ALGA carries out research and provides research projects in theory and applications of Lie group analysis in the following main areas:
- Perturbation methods and approximate symmetries
- Equivalence groups: Invariants and symmetry classification of families of differential equations
- Group analysis in theory of distributions and boundary value problems
- Invariance principles in nonlinear modelling
- Classical heritage of Lie group analysis: Developments in history and language
- Symmetries of differential and integro-differential equations and group methods of integration of systems of equations
- Symmetry and conservation laws
- Diffusion problems and wave propagation
- Group analysis of mathematical models in nonlinear physics and engineering
- Group analysis in biomathematics and ecology
- Database in applied group analysis
Formulation of fundamental natural laws and technological problems in the form of rigorous mathematical models is given prevalently in terms of differential equations. Therefore, differential equations is a most important discipline in mathematical education. Numerous ad hoc methods for solving various particular types of differential equations have been developed within 300 years. They are summarized in voluminous catalogues containing e.g. about 400 types of second-order ordinary differential equations together with special methods of their solution.
Sophus Lie showed that the old methods of integration could be deduced simply by means of his theory. In particular, Lie reduced the classical 400 types of equations to 4 types only!
However, students, teachers and engineers still use ad hoc methods presented in traditional texts instead of dealing with Lie’s four canonical equations. “Often the less there is to justify a traditional custom, the harder it is to get rid of it” (M. Twain).
ALGA develops courses based on Lie group analysis. We developed new mathematical programmes using Lie group methods in differential equations and mathematical modelling in nonlinear sciences. Introduction of these courses into curricula attracted more than 100 students instead of 10 at Moscow Institute of Physics and Technology, and 60 instead of 12 at Blekinge Institute of Technology.

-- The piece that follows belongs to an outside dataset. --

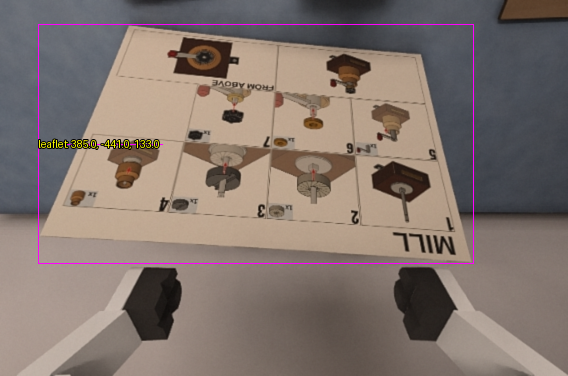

ALGA publications include Archives of ALGA, textbooks, monographs and lecture notes on group analysis. When possible, a link has been provided to the online version of the publication. Requests for hard copies of these materials can be sent to
The following publications are available on the DIVA portal:
- Archives of ALGA
- Nail H. Ibragimov, Selected works
- Lie Group Analysis: Classical Heritage
Search for publications on the DIVA portal
Another possibility is to look for books and articles on ResearchGate
The textbook N.H. Ibragimov, A Practical Course in Differential Equations and Mathematical Modelling: Classical and new methods, nonlinear mathematical models, symmetry and invariance principles has been translated into Swedish (2009), Chinese (2010), Russian (2012) and recently also appeared in German (2018).
Director of ALGA
Nail H. Ibragimov was educated at Moscow Institute of Physics and Technology and Novosibirsk University, and worked in the USSR Academy of Sciences from 1965 to 1993. Since 1976 he lectured intensely all over the world. During 1994-2000 he held a professorial position in South Africa. In 2000 he became Professor of Mathematics and director of ALGA at the Blekinge Institute of Technology (BTH), Karlskrona, Sweden. Today, Nail Ibragimov is Professor Emeritus at the Department of Mathematics and Natural Sciences at BTH and director of ALGA .
Professor Ibragimov is widely regarded as one of the world’s foremost experts in the field of symmetry analysis of differential equations. He initiated and conducted major developments in theory and applications of modern group analysis. His contributions are: theory of generalized motions in Riemannian spaces containing Killing’s equations as a particular case (1969); extension of Pauli’s group for the Dirac equations (1969); differential algebraic approach to conservation theorems and proof of the inverse Noether theorem (1969); discovery of a group theoretic nature of the Huygens principle in wave propagation and solution of Hadamard’s problem in space-times with non-trivial conformal group (1970); new conservation laws in fluid dynamics (1973); new theories on Lie-Bäcklund transformation groups (1979) and approximate symmetries (1987); nonlocal symmetries in mechanics (1987); symmetry approach to fundamental solutions and invariance principles in initial value problems (1992); derivation of Laplace type invariants for parabolic equations (2000) and solution of Laplace problem on invariants of hyperbolic equations (2004).
Professor Ibragimov initiated and edited publication of the most authoritative source in modern group analysis – the multivolume Handbook of Lie group analysis of differential equations (CRC Press, 1996). His monograph Transformation groups applied to mathematical physics (Nauka, 1983) was awarded the USSR State Prize in Science and Technology. His recent book Elementary Lie group analysis and ordinary differential equations (Wiley, 1999) is the first modern university text where the basic integration methods are derived from invariance principles.
Apart from research, Nail Ibragimov took a keen interest in popularization of the philosophy of Lie groups. In 1983 he started a series of annual conferences MOGRAN (Modern Group Analysis) which is a world wide known international forum in this field.